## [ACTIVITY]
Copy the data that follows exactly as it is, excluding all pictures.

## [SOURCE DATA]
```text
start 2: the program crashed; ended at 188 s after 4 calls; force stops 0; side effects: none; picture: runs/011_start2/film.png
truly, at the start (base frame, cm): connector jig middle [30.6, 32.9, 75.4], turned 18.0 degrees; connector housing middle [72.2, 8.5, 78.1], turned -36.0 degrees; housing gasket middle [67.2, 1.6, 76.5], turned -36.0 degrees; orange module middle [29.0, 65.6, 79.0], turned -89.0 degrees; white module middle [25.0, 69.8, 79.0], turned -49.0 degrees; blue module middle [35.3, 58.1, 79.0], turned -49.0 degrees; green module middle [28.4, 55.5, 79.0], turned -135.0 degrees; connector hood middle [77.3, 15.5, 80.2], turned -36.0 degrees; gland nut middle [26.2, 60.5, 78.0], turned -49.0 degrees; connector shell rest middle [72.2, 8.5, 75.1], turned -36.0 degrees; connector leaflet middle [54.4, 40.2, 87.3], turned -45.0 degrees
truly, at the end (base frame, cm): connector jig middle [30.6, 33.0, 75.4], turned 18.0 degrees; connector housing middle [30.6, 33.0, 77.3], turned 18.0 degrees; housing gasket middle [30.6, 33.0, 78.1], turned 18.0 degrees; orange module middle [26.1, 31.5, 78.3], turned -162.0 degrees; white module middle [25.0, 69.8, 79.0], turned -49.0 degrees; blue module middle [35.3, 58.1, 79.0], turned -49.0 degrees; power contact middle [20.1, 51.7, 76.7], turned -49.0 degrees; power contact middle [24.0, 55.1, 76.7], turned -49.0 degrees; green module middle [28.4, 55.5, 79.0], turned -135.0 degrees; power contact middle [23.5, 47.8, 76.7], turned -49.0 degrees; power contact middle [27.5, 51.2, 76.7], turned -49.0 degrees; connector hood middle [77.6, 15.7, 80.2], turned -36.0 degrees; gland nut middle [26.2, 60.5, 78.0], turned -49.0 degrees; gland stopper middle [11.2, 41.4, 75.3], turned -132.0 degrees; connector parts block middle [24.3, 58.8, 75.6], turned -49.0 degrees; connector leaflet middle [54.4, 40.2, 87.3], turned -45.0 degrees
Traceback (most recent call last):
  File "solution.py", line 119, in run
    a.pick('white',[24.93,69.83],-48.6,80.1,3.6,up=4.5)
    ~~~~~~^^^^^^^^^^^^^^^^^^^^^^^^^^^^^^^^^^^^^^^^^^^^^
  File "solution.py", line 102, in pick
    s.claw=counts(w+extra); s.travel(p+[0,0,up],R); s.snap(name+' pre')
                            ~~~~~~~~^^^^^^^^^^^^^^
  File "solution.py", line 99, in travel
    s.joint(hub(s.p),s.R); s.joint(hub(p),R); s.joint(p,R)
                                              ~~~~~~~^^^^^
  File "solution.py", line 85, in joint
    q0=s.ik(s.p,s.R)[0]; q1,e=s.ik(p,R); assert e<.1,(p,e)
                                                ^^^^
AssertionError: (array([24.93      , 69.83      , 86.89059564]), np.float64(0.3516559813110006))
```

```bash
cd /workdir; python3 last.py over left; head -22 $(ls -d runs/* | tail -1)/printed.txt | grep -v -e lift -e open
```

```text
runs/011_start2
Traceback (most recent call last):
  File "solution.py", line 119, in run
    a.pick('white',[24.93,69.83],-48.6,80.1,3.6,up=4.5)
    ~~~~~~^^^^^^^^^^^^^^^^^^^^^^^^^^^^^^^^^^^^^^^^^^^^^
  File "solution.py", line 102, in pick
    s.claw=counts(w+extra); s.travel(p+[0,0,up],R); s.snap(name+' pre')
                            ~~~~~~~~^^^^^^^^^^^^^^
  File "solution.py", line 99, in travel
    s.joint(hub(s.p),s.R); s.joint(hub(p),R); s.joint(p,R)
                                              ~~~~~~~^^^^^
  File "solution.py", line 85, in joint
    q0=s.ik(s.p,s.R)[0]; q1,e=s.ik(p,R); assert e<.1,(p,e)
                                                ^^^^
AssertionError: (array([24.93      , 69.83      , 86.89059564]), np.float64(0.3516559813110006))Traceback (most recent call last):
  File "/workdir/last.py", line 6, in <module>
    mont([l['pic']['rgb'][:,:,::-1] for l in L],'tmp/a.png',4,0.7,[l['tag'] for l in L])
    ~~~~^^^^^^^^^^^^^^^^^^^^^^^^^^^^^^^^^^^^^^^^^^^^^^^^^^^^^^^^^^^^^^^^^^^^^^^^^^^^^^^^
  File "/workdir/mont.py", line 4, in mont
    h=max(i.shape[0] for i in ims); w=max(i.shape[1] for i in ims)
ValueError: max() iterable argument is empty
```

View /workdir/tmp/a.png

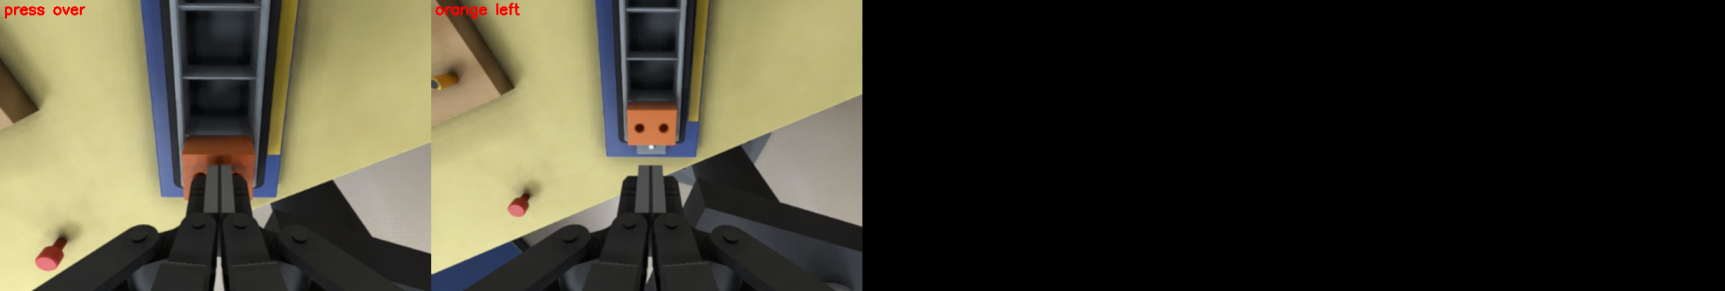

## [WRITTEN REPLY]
```text
start 2: the program crashed; ended at 188 s after 4 calls; force stops 0; side effects: none; picture: runs/011_start2/film.png
truly, at the start (base frame, cm): connector jig middle [30.6, 32.9, 75.4], turned 18.0 degrees; connector housing middle [72.2, 8.5, 78.1], turned -36.0 degrees; housing gasket middle [67.2, 1.6, 76.5], turned -36.0 degrees; orange module middle [29.0, 65.6, 79.0], turned -89.0 degrees; white module middle [25.0, 69.8, 79.0], turned -49.0 degrees; blue module middle [35.3, 58.1, 79.0], turned -49.0 degrees; green module middle [28.4, 55.5, 79.0], turned -135.0 degrees; connector hood middle [77.3, 15.5, 80.2], turned -36.0 degrees; gland nut middle [26.2, 60.5, 78.0], turned -49.0 degrees; connector shell rest middle [72.2, 8.5, 75.1], turned -36.0 degrees; connector leaflet middle [54.4, 40.2, 87.3], turned -45.0 degrees
truly, at the end (base frame, cm): connector jig middle [30.6, 33.0, 75.4], turned 18.0 degrees; connector housing middle [30.6, 33.0, 77.3], turned 18.0 degrees; housing gasket middle [30.6, 33.0, 78.1], turned 18.0 degrees; orange module middle [26.1, 31.5, 78.3], turned -162.0 degrees; white module middle [25.0, 69.8, 79.0], turned -49.0 degrees; blue module middle [35.3, 58.1, 79.0], turned -49.0 degrees; power contact middle [20.1, 51.7, 76.7], turned -49.0 degrees; power contact middle [24.0, 55.1, 76.7], turned -49.0 degrees; green module middle [28.4, 55.5, 79.0], turned -135.0 degrees; power contact middle [23.5, 47.8, 76.7], turned -49.0 degrees; power contact middle [27.5, 51.2, 76.7], turned -49.0 degrees; connector hood middle [77.6, 15.7, 80.2], turned -36.0 degrees; gland nut middle [26.2, 60.5, 78.0], turned -49.0 degrees; gland stopper middle [11.2, 41.4, 75.3], turned -132.0 degrees; connector parts block middle [24.3, 58.8, 75.6], turned -49.0 degrees; connector leaflet middle [54.4, 40.2, 87.3], turned -45.0 degrees
Traceback (most recent call last):
  File "solution.py", line 119, in run
    a.pick('white',[24.93,69.83],-48.6,80.1,3.6,up=4.5)
    ~~~~~~^^^^^^^^^^^^^^^^^^^^^^^^^^^^^^^^^^^^^^^^^^^^^
  File "solution.py", line 102, in pick
    s.claw=counts(w+extra); s.travel(p+[0,0,up],R); s.snap(name+' pre')
                            ~~~~~~~~^^^^^^^^^^^^^^
  File "solution.py", line 99, in travel
    s.joint(hub(s.p),s.R); s.joint(hub(p),R); s.joint(p,R)
                                              ~~~~~~~^^^^^
  File "solution.py", line 85, in joint
    q0=s.ik(s.p,s.R)[0]; q1,e=s.ik(p,R); assert e<.1,(p,e)
                                                ^^^^
AssertionError: (array([24.93      , 69.83      , 86.89059564]), np.float64(0.3516559813110006))
```

```bash
cd /workdir; python3 last.py over left; head -22 $(ls -d runs/* | tail -1)/printed.txt | grep -v -e lift -e open
```

```text
runs/011_start2
Traceback (most recent call last):
  File "solution.py", line 119, in run
    a.pick('white',[24.93,69.83],-48.6,80.1,3.6,up=4.5)
    ~~~~~~^^^^^^^^^^^^^^^^^^^^^^^^^^^^^^^^^^^^^^^^^^^^^
  File "solution.py", line 102, in pick
    s.claw=counts(w+extra); s.travel(p+[0,0,up],R); s.snap(name+' pre')
                            ~~~~~~~~^^^^^^^^^^^^^^
  File "solution.py", line 99, in travel
    s.joint(hub(s.p),s.R); s.joint(hub(p),R); s.joint(p,R)
                                              ~~~~~~~^^^^^
  File "solution.py", line 85, in joint
    q0=s.ik(s.p,s.R)[0]; q1,e=s.ik(p,R); assert e<.1,(p,e)
                                                ^^^^
AssertionError: (array([24.93      , 69.83      , 86.89059564]), np.float64(0.3516559813110006))Traceback (most recent call last):
  File "/workdir/last.py", line 6, in <module>
    mont([l['pic']['rgb'][:,:,::-1] for l in L],'tmp/a.png',4,0.7,[l['tag'] for l in L])
    ~~~~^^^^^^^^^^^^^^^^^^^^^^^^^^^^^^^^^^^^^^^^^^^^^^^^^^^^^^^^^^^^^^^^^^^^^^^^^^^^^^^^
  File "/workdir/mont.py", line 4, in mont
    h=max(i.shape[0] for i in ims); w=max(i.shape[1] for i in ims)
ValueError: max() iterable argument is empty
```

View /workdir/tmp/a.png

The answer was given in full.